While the company remains profitable, declining revenues and high debt levels could pose a threat to its long-term financial health, especially if economic conditions worsen.
Valuation and Stock Performance
NSA’s stock has been under pressure, currently trading near its 52-week low of $34.58 and well below its 52-week high of $49.44.
- The stock’s trailing price-to-earnings (P/E) ratio is 33.55x, which is relatively high for a REIT, indicating a premium valuation.
- The forward P/E is even more concerning at 83.33x, suggesting that earnings expectations are weak moving forward.
- The price-to-book ratio is 4.11x, indicating that the stock is trading at a premium relative to its assets.
NSA’s 50-day moving average sits at $37.60, while the 200-day moving average is $41.71. The fact that the stock is trading below both suggests a bearish trend.

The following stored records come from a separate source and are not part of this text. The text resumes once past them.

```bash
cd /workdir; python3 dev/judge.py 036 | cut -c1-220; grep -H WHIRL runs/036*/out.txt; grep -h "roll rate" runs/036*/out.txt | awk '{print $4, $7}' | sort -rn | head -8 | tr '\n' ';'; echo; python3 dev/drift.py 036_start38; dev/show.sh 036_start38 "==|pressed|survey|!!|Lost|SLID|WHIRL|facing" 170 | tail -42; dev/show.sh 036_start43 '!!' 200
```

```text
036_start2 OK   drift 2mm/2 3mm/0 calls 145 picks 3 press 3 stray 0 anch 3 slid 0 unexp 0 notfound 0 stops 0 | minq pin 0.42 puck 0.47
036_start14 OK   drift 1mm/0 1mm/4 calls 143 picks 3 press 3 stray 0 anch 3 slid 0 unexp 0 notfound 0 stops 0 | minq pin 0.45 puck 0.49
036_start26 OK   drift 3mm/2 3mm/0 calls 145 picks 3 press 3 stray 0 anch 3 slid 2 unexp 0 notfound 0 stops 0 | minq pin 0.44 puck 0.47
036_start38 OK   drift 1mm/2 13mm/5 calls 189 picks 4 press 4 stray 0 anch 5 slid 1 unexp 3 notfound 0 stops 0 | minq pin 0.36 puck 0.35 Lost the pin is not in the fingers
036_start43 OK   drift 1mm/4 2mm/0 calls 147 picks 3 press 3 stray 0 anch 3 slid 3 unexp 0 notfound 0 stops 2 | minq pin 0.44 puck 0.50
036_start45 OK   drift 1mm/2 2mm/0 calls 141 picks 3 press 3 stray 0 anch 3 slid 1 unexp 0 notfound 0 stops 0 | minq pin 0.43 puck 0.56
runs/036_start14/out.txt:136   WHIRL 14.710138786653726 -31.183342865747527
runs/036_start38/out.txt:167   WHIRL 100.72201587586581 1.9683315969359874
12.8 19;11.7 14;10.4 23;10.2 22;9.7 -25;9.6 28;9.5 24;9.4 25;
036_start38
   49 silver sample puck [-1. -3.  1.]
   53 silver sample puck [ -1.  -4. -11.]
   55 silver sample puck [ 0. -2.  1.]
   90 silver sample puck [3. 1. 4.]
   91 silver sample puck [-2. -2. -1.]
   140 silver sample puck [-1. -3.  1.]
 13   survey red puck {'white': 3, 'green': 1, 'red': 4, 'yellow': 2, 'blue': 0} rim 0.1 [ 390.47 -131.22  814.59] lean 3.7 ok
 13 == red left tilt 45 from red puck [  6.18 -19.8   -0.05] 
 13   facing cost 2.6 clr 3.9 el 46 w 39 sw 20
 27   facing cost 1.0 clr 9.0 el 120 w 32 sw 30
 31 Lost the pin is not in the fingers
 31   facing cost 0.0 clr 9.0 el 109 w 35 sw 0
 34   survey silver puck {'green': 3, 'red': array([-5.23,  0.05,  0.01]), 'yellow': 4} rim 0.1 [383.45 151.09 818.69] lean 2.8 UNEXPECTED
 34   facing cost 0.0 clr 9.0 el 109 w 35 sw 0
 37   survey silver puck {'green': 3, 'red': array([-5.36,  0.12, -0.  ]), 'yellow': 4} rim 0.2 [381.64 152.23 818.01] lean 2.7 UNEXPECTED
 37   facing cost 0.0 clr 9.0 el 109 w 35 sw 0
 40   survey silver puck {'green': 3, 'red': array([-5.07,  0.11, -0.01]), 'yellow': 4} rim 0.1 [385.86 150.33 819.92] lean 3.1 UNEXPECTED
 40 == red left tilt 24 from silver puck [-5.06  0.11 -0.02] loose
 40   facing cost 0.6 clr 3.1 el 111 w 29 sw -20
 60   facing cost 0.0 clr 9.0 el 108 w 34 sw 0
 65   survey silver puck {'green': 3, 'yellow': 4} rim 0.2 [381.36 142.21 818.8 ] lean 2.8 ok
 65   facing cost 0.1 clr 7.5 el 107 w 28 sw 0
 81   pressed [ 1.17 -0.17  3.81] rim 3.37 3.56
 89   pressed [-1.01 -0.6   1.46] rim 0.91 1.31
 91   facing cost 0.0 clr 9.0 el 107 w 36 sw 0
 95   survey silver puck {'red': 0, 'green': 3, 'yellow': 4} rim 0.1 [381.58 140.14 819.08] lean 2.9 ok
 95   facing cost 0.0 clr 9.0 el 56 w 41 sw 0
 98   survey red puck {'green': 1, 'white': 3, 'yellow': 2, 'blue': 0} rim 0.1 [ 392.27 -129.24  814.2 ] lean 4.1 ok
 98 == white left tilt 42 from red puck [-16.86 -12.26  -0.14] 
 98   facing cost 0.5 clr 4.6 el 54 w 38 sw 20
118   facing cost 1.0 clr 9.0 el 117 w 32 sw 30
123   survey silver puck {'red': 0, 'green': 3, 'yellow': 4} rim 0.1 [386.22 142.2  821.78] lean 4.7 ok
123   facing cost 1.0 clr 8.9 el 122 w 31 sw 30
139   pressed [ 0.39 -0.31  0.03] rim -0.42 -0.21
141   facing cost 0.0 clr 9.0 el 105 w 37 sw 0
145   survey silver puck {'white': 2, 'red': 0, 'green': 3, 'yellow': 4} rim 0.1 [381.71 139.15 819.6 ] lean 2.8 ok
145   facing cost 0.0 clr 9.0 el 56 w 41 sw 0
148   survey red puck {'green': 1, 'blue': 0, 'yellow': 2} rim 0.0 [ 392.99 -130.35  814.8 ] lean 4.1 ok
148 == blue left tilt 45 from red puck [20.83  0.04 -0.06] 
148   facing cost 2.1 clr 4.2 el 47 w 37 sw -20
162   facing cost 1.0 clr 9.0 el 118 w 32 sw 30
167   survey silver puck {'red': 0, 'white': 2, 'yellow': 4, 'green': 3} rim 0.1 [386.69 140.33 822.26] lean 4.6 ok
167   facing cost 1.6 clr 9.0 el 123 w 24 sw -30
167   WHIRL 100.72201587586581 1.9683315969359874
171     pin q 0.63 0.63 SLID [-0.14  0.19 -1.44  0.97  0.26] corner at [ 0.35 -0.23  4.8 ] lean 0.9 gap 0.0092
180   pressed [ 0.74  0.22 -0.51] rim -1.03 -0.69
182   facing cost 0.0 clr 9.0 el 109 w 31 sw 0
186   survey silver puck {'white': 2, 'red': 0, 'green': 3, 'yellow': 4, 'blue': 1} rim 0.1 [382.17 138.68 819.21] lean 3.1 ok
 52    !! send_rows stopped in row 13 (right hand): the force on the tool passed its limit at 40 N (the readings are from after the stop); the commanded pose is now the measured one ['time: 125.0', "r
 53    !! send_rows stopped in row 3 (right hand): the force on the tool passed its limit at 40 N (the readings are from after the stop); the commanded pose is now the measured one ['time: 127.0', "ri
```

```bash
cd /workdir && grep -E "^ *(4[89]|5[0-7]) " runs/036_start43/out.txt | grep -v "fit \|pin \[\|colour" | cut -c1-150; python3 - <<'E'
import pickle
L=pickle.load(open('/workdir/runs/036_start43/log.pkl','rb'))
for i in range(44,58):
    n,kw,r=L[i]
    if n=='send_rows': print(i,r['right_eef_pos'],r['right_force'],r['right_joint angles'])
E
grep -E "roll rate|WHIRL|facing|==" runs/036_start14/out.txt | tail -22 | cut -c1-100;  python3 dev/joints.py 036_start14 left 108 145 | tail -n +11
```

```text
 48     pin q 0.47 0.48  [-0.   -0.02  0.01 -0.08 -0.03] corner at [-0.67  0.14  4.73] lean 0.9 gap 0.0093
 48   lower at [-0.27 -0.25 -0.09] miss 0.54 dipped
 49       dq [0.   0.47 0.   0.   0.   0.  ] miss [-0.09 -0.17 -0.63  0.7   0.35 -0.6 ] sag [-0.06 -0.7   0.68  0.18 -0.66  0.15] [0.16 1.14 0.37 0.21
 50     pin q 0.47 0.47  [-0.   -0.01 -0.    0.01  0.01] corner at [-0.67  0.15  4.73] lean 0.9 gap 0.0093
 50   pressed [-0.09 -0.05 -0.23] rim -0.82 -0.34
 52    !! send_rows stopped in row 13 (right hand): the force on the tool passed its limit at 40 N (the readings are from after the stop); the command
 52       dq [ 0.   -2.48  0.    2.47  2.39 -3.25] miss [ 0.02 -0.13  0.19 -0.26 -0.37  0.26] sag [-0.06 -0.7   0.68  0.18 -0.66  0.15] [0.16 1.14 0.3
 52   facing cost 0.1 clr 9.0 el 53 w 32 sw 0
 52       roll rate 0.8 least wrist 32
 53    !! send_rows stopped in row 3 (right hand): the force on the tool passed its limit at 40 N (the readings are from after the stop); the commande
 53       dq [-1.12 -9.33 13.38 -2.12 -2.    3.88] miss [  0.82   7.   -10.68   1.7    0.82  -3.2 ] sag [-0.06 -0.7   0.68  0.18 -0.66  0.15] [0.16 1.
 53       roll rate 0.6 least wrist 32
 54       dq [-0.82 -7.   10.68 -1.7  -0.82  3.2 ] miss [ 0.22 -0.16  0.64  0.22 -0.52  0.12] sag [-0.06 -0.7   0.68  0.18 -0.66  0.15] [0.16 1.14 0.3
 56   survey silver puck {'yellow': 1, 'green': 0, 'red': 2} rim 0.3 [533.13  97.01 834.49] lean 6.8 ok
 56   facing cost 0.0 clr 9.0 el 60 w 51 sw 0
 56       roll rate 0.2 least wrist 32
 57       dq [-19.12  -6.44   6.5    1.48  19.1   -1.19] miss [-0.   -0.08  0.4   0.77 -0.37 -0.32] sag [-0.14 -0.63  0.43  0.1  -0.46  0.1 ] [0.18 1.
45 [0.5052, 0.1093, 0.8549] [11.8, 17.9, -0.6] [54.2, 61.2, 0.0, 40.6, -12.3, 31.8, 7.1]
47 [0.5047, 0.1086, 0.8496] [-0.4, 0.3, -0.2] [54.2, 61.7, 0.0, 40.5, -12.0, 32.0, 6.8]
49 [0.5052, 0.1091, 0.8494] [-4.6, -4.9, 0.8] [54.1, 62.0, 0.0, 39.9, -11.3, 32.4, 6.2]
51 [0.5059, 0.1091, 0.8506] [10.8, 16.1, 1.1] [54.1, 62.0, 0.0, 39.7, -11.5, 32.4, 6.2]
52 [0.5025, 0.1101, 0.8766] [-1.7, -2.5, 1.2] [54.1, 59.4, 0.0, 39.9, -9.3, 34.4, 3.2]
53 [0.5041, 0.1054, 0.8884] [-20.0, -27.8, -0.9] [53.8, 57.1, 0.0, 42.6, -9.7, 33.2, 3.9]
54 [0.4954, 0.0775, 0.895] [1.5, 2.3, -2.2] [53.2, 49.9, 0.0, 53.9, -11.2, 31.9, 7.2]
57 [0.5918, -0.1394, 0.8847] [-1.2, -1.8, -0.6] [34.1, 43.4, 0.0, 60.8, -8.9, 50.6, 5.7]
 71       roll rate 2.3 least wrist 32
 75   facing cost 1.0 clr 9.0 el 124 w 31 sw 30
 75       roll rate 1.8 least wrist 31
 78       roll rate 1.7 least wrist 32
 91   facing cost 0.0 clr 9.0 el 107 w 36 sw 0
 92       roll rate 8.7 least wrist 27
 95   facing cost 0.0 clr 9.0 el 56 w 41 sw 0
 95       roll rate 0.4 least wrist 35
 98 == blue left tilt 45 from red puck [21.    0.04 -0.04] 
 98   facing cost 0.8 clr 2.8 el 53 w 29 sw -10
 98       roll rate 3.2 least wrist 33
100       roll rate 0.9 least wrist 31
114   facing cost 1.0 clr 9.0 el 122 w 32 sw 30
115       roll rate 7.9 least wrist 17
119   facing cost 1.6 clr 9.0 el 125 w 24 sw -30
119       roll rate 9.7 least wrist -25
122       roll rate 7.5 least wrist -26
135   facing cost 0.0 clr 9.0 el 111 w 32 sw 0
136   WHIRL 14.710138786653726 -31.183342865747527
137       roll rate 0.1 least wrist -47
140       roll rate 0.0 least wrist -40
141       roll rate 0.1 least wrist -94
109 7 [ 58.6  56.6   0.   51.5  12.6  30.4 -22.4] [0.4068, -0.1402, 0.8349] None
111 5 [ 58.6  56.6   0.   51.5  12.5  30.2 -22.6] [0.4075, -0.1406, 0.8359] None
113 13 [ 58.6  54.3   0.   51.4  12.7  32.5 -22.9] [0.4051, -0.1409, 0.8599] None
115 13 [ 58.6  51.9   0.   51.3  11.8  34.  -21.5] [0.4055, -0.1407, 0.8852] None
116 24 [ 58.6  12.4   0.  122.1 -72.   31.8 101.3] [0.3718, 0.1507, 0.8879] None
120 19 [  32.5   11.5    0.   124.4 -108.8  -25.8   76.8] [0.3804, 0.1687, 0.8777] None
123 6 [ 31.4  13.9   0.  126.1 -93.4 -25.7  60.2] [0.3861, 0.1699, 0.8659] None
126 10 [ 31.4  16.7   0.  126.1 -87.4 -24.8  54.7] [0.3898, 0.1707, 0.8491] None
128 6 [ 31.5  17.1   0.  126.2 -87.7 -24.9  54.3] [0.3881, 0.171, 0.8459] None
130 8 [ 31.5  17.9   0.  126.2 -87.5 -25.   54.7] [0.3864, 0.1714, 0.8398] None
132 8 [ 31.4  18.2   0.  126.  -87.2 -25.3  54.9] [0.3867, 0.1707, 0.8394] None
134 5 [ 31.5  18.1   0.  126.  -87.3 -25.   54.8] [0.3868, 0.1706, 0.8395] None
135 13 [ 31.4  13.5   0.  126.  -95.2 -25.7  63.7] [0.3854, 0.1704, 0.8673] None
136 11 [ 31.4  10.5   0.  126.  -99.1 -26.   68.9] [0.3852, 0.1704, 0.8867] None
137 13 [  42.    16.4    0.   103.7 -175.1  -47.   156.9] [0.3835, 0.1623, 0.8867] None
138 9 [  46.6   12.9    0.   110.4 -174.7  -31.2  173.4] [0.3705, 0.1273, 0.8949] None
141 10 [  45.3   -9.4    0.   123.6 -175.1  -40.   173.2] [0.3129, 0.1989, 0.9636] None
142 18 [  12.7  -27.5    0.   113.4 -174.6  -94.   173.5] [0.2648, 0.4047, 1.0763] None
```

There’s also a decent amount of short interest, with nearly 6.88% of the float being shorted. This indicates that some investors are betting against NSA’s stock price recovering in the near future.
Risks and Considerations
1️⃣ Dividend Sustainability – The payout ratio is far above sustainable levels, making a future dividend cut a real possibility.
2️⃣ Revenue Decline – A 15% year-over-year drop in revenue raises concerns about future earnings potential.
3️⃣ High Debt Burden – With a debt-to-equity ratio nearing 200%, the company has little financial flexibility.
4️⃣ Rising Competition – The self-storage industry is becoming increasingly competitive, which could limit NSA’s ability to raise rents or expand profitably.
5️⃣ Stock Price Weakness – NSA is trading near its lows, and without strong financial improvements, it may struggle to recover.
Final Thoughts
NSA is a classic case of a high-yield REIT that looks attractive on the surface but carries significant risks beneath the hood. The company has a strong history of dividend growth, but with a payout ratio exceeding 190% and revenue declines, its ability to maintain its current dividend level is questionable.
For investors focused on income, NSA still offers a solid yield, but it comes with trade-offs. If the company can stabilize its revenue and improve cash flow, it may continue providing value. However, if current trends persist, investors may face a dividend cut or prolonged stock weakness.
The next few quarters will be crucial in determining whether NSA can navigate its financial pressures while keeping its dividend intact.